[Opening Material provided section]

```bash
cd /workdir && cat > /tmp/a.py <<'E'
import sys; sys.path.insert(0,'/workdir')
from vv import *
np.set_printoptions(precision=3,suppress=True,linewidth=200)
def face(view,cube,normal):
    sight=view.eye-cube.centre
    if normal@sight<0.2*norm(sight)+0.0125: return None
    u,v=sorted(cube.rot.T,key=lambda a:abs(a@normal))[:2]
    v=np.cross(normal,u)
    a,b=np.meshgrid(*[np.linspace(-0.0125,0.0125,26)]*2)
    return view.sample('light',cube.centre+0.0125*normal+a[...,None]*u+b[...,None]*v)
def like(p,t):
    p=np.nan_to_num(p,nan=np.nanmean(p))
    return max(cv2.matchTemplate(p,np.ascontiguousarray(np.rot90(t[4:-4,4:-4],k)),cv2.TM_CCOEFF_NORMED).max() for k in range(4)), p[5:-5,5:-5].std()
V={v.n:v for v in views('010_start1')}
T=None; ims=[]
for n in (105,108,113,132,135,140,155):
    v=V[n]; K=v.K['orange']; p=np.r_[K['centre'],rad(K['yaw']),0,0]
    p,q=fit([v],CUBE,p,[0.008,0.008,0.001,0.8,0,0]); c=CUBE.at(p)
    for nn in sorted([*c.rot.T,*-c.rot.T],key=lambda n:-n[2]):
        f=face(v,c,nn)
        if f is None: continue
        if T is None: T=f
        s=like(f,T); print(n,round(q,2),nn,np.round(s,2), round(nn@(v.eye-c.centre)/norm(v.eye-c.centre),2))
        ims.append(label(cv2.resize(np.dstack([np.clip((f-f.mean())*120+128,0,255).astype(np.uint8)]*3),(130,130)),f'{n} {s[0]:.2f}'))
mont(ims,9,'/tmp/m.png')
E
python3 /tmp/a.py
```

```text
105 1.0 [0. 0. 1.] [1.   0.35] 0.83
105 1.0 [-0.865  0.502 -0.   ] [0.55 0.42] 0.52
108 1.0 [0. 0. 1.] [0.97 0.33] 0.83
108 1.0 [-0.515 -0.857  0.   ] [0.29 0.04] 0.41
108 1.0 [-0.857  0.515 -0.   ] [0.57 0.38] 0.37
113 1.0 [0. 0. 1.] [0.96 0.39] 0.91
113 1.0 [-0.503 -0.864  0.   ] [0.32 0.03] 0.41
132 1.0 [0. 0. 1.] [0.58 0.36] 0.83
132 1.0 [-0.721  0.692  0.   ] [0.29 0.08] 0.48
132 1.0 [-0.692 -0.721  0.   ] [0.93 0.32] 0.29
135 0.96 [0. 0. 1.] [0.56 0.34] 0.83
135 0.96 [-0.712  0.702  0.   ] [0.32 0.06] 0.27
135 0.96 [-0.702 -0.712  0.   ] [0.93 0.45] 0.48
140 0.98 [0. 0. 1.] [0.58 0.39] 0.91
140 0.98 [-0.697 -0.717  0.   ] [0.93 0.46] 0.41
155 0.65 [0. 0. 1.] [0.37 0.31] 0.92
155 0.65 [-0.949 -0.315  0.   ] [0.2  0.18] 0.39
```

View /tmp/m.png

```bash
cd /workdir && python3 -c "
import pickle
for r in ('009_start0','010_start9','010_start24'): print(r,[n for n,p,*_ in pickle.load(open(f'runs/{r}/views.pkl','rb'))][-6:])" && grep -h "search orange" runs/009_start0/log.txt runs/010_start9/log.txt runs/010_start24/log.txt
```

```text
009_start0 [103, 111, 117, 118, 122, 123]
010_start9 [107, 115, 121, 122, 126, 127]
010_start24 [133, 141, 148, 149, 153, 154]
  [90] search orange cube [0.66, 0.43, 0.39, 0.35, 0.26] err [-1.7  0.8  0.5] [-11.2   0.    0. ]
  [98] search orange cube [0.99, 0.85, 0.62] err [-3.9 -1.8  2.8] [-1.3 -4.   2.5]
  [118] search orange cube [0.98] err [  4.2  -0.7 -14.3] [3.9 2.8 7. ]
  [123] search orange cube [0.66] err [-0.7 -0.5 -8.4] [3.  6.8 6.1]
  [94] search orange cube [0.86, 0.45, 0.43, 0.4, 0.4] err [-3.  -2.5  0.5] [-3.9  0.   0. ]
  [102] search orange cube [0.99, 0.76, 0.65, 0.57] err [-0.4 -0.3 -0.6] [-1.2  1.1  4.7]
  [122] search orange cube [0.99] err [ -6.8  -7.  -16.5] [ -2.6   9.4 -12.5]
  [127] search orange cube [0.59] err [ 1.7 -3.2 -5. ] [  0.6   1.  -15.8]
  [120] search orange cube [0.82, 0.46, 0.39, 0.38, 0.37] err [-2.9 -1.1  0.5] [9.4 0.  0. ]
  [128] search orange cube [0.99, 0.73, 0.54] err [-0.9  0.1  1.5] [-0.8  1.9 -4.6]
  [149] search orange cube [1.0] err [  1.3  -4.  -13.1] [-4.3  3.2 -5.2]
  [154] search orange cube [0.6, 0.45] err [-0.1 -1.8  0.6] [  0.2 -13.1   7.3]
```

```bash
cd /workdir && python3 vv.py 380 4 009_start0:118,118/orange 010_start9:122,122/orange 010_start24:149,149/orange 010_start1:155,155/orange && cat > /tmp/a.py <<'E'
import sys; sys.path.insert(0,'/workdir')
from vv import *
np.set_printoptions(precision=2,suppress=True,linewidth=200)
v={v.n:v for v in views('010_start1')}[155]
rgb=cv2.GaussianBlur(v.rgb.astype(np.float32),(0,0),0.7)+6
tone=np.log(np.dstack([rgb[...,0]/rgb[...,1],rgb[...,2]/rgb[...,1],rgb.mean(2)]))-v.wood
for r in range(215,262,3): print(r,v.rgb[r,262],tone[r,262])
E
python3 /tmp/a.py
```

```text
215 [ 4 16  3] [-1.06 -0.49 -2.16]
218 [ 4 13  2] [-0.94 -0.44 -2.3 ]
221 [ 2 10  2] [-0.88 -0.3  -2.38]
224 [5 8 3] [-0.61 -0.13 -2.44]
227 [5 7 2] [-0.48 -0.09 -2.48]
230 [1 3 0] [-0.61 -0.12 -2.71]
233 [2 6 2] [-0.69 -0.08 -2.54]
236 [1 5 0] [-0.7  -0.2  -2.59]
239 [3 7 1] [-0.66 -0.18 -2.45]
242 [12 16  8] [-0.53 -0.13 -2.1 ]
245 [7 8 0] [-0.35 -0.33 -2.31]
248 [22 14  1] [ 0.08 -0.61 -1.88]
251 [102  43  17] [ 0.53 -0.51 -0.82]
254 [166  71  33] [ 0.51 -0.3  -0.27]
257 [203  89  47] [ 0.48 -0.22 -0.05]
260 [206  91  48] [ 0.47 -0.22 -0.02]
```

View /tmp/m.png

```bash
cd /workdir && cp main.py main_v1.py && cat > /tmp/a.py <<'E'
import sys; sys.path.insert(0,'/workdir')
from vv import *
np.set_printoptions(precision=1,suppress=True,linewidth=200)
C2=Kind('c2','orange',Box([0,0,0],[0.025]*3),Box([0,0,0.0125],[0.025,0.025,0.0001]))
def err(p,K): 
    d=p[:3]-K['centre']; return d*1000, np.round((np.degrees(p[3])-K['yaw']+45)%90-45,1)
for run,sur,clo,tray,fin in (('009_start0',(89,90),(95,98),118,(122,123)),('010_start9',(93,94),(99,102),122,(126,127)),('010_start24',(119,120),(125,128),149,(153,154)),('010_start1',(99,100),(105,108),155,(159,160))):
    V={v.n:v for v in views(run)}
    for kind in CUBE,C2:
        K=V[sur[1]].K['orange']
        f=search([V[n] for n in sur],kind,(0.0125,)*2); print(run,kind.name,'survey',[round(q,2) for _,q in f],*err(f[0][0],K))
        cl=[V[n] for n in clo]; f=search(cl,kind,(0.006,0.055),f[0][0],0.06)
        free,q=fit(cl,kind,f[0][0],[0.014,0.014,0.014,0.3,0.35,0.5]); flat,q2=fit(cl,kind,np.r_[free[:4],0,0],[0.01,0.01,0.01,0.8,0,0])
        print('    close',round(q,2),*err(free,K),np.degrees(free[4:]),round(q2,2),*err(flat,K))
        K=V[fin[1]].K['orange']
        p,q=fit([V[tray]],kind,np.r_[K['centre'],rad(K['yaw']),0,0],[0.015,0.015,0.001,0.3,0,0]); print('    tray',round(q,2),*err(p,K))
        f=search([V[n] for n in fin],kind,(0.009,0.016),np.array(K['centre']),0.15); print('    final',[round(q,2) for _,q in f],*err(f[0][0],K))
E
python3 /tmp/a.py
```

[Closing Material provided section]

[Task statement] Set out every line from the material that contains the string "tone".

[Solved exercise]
tone=np.log(np.dstack([rgb[...,0]/rgb[...,1],rgb[...,2]/rgb[...,1],rgb.mean(2)]))-v.wood
for r in range(215,262,3): print(r,v.rgb[r,262],tone[r,262])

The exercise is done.